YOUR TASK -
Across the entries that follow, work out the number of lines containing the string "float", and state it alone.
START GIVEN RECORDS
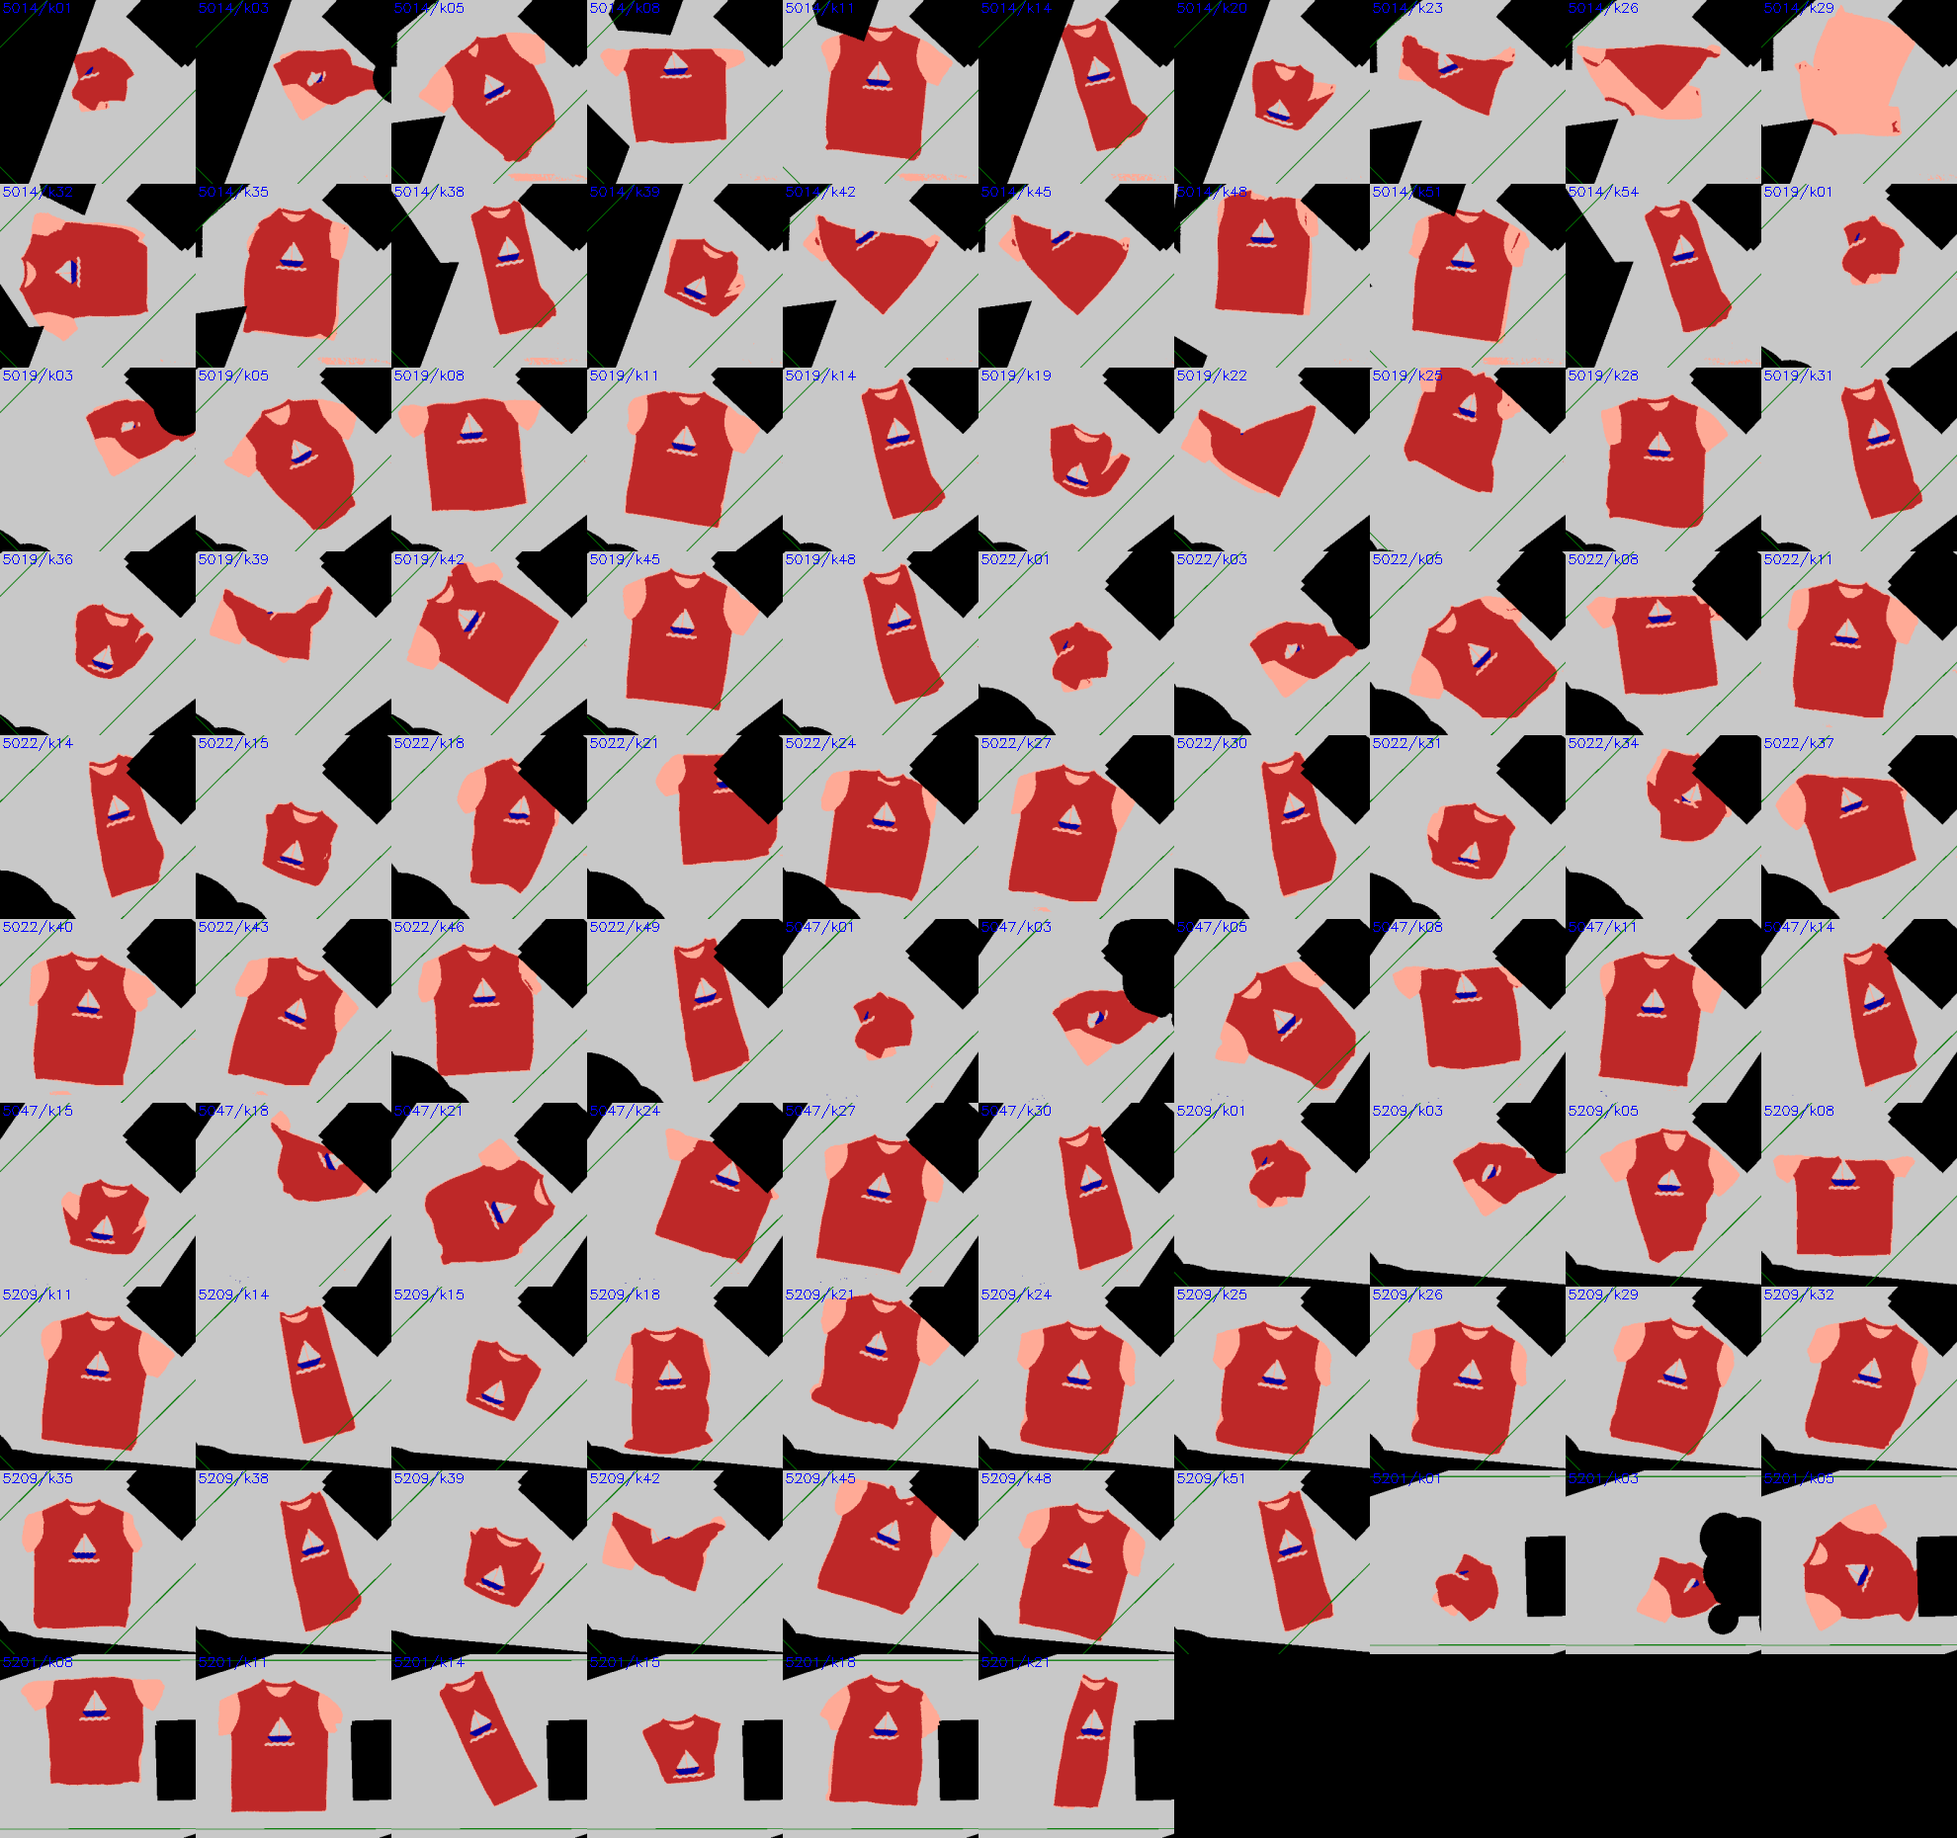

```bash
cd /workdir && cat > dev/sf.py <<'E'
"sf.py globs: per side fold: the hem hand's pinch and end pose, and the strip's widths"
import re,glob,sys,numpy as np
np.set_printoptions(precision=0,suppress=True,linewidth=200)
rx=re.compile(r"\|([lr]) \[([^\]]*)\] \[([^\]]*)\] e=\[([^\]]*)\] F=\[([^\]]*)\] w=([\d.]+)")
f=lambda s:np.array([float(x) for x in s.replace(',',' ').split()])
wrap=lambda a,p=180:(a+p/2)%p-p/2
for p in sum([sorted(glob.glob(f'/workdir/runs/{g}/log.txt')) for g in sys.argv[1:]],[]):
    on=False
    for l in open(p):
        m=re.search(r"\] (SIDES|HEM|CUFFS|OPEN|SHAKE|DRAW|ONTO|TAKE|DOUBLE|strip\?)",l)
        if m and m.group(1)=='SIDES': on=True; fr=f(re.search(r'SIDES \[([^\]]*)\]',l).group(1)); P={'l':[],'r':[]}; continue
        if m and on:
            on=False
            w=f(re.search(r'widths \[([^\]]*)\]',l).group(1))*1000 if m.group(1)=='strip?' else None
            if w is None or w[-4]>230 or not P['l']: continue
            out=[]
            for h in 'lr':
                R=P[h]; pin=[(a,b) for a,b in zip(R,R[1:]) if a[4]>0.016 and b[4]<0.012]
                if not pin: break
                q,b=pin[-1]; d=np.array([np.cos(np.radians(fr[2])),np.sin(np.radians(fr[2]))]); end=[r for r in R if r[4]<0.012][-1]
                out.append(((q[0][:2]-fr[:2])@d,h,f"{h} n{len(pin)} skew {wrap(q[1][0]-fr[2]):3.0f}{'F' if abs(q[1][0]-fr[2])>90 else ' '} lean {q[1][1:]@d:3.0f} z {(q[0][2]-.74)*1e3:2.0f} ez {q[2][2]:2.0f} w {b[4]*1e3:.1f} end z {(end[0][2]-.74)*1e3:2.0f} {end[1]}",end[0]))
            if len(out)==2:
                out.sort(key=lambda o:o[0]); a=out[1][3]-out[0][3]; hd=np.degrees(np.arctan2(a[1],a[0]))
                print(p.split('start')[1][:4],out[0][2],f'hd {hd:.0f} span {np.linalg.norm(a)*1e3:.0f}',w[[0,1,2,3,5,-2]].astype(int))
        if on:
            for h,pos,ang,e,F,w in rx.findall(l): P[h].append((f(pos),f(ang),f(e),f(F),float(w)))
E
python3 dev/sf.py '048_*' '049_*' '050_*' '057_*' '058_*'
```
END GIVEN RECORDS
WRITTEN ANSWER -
2